V
Vico
Guest
Salvation is justification. CCCI’m sorry, I don’t understand what you’re talking about. Upon what is “salvation” predicated?
If 1, infants cannot have any beliefs. The vast majority of humanity does not hold the right beliefs either.
- Is it having the right beliefs?
- Is it “forgiving others?”
- Is it loving others?
If 2, OK that’s nice, but what does it have to do with Jesus? Why does anyone have to be a Catholic in order to forgive others?
If 3, same issue as 2 above.
Is salvation predicated upon something else? We’ve already established it isn’t predicated upon baptism (not necessary). What is the sine qua non of salvation?
I think the saints and architects of Catholicism had a much more rigorous understanding of what the essential conditions of salvation are, hence the OP. Read the quotes. Gloom and doom abounds, read Pope_St_Leo’s contribution: more doom. I submit that this is the historical and traditional “gospel.” Were they all wrong? If they were wrong about something so important, can the church be trusted? Why?
Also, yes, welcome to this forum. I see that you are a “Catholic in the making.” Consider carefully! I wish I had been given a choice! Obviously that would have been impossible, since infants are incapable of making choices.
1992 … Justification is conferred in Baptism, the sacrament of faith. …
1996 Our justification comes from the grace of God. Grace is favor, the free and undeserved help that God gives us to respond to his call to become children of God, adoptive sons, partakers of the divine nature and of eternal life.46
VI. THE NECESSITY OF BAPTISM
1257 The Lord himself affirms that Baptism is necessary for salvation.60 He also commands his disciples to proclaim the Gospel to all nations and to baptize them.61 Baptism is necessary for salvation for those to whom the Gospel has been proclaimed and who have had the possibility of asking for this sacrament.62 The Church does not know of any means other than Baptism that assures entry into eternal beatitude; this is why she takes care not to neglect the mission she has received from the Lord to see that all who can be baptized are “reborn of water and the Spirit.” God has bound salvation to the sacrament of Baptism, but he himself is not bound by his sacraments.

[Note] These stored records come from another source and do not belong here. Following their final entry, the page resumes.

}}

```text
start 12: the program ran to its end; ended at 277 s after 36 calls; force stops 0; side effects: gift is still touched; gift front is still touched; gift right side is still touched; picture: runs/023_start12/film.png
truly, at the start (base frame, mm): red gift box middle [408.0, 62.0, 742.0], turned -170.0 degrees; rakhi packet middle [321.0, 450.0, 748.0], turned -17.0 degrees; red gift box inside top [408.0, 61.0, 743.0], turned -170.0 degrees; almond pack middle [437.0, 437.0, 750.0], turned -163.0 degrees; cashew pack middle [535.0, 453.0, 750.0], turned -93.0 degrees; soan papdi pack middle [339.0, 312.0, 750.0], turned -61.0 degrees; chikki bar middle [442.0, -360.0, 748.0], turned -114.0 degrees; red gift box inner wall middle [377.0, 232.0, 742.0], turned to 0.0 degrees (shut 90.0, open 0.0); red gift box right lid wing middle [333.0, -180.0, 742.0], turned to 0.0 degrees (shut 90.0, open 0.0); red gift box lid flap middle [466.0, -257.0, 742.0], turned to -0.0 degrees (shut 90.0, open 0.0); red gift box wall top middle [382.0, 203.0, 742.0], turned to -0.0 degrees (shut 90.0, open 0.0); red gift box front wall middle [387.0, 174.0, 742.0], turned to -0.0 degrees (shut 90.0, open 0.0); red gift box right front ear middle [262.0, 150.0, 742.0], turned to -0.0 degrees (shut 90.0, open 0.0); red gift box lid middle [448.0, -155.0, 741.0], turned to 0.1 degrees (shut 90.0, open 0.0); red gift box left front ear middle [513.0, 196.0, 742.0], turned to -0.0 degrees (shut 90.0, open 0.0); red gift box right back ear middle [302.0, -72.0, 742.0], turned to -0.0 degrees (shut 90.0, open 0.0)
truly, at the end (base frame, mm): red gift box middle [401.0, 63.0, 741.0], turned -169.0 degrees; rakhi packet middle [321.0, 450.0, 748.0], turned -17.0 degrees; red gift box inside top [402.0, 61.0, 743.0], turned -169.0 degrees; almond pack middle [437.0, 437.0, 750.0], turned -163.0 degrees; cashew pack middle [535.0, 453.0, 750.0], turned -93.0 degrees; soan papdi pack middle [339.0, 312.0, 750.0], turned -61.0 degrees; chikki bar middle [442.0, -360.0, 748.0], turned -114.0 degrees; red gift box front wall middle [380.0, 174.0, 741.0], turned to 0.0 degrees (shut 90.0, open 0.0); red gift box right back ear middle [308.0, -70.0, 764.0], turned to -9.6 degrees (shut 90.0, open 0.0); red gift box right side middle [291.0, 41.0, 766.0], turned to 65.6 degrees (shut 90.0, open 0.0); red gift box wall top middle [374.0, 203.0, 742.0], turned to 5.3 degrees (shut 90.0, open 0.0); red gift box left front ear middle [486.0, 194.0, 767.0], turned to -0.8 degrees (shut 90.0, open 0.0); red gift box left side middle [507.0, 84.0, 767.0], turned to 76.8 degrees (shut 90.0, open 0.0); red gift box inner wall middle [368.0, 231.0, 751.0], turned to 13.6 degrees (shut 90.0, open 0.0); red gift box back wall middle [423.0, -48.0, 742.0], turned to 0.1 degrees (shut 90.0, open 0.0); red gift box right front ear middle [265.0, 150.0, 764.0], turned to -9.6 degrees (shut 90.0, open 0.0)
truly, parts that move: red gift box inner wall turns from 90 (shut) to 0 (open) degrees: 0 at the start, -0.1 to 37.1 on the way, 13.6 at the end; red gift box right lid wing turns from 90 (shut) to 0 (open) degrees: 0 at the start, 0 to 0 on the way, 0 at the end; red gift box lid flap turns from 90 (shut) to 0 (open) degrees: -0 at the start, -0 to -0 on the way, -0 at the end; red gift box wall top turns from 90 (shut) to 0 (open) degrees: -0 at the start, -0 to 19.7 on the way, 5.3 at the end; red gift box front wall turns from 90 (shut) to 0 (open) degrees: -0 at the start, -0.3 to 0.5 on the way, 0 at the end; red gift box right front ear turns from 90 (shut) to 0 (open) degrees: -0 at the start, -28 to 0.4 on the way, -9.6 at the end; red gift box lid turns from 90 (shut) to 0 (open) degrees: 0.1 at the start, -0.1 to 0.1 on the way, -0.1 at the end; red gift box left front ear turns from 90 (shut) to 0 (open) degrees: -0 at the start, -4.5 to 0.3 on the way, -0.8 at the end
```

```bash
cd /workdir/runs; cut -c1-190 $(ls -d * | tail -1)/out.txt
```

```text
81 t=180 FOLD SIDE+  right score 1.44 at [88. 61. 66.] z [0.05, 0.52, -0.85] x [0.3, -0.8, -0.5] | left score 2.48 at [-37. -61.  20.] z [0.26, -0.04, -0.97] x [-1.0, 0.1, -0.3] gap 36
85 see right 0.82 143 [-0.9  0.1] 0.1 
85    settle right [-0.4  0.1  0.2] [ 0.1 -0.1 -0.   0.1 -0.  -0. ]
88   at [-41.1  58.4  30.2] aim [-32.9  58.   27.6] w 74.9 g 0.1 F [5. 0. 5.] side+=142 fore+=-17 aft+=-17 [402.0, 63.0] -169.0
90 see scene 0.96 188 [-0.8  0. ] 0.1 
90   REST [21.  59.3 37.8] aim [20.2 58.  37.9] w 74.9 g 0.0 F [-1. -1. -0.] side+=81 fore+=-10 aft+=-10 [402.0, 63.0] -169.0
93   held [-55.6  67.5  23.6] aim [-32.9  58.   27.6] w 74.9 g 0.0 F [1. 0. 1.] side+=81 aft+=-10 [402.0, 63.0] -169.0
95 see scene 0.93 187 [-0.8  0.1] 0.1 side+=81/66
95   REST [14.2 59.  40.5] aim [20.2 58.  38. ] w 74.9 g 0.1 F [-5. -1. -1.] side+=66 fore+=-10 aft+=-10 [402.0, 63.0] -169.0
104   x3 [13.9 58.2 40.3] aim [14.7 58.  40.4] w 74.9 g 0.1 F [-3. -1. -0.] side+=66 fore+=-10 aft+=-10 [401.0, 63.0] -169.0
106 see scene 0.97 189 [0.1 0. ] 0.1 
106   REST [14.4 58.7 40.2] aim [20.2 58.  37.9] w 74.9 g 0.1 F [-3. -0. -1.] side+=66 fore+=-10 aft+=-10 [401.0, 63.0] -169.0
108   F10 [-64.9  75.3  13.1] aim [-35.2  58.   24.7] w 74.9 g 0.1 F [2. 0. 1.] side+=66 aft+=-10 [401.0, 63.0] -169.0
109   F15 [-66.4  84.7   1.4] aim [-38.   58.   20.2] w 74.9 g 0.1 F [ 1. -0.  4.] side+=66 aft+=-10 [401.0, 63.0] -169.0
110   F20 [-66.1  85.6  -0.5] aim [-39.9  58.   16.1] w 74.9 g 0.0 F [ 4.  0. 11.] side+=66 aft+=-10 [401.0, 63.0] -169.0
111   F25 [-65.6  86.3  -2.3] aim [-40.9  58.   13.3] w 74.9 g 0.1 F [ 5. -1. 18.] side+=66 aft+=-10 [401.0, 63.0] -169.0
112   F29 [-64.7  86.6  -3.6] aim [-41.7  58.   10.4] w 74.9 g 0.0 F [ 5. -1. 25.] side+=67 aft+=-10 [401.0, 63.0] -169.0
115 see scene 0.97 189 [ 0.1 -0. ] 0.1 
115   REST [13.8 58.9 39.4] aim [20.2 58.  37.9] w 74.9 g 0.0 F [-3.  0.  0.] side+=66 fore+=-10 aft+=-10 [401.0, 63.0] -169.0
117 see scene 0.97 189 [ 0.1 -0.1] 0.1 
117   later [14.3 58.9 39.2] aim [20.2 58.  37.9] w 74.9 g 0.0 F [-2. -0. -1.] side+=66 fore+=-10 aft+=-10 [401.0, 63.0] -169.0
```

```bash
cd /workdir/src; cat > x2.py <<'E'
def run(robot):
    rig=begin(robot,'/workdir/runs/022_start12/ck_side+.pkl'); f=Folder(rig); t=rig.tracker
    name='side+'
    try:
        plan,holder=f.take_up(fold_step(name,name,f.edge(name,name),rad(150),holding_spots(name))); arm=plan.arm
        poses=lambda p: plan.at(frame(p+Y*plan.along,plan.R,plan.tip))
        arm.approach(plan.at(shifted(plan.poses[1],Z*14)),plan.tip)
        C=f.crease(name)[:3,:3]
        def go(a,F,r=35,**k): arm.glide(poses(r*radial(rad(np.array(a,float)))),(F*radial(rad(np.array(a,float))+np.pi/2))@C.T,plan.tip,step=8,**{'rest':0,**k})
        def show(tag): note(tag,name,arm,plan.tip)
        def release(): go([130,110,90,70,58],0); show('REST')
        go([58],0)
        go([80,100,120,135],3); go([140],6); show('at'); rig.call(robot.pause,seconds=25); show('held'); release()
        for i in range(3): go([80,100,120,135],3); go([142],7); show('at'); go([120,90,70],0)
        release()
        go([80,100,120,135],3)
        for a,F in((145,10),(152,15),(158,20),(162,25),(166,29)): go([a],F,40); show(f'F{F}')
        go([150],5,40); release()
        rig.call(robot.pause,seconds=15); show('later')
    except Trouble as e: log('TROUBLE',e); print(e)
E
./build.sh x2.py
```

1258 The Church has always held the firm conviction that those who suffer death for the sake of the faith without having received Baptism are baptized by their death for and with Christ. This Baptism of blood, like the desire for Baptism, brings about the fruits of Baptism without being a sacrament.
1259 For catechumens who die before their Baptism, their explicit desire to receive it, together with repentance for their sins, and charity, assures them the salvation that they were not able to receive through the sacrament.
1260 "Since Christ died for all, and since all men are in fact called to one and the same destiny, which is divine, we must hold that the Holy Spirit offers to all the possibility of being made partakers, in a way known to God, of the Paschal mystery."63 Every man who is ignorant of the Gospel of Christ and of his Church, but seeks the truth and does the will of God in accordance with his understanding of it, can be saved. It may be supposed that such persons would have desired Baptism explicitly if they had known its necessity.
1261 As regards children who have died without Baptism, the Church can only entrust them to the mercy of God, as she does in her funeral rites for them. Indeed, the great mercy of God who desires that all men should be saved, and Jesus’ tenderness toward children which caused him to say: "Let the children come to me, do not hinder them,"64 allow us to hope that there is a way of salvation for children who have died without Baptism. All the more urgent is the Church’s call not to prevent little children coming to Christ through the gift of holy Baptism.
“A new creature”
1265 Baptism not only purifies from all sins, but also makes the neophyte “a new creature,” an adopted son of God, who has become a "partaker of the divine nature,"69 member of Christ and co-heir with him,70 and a temple of the Holy Spirit.71
1266 The Most Holy Trinity gives the baptized sanctifying grace, the grace of justification:
- enabling them to believe in God, to hope in him, and to love him through the theological virtues;
- giving them the power to live and act under the prompting of the Holy Spirit through the gifts of the Holy Spirit;
- allowing them to grow in goodness through the moral virtues.
Thus the whole organism of the Christian’s supernatural life has its roots in Baptism.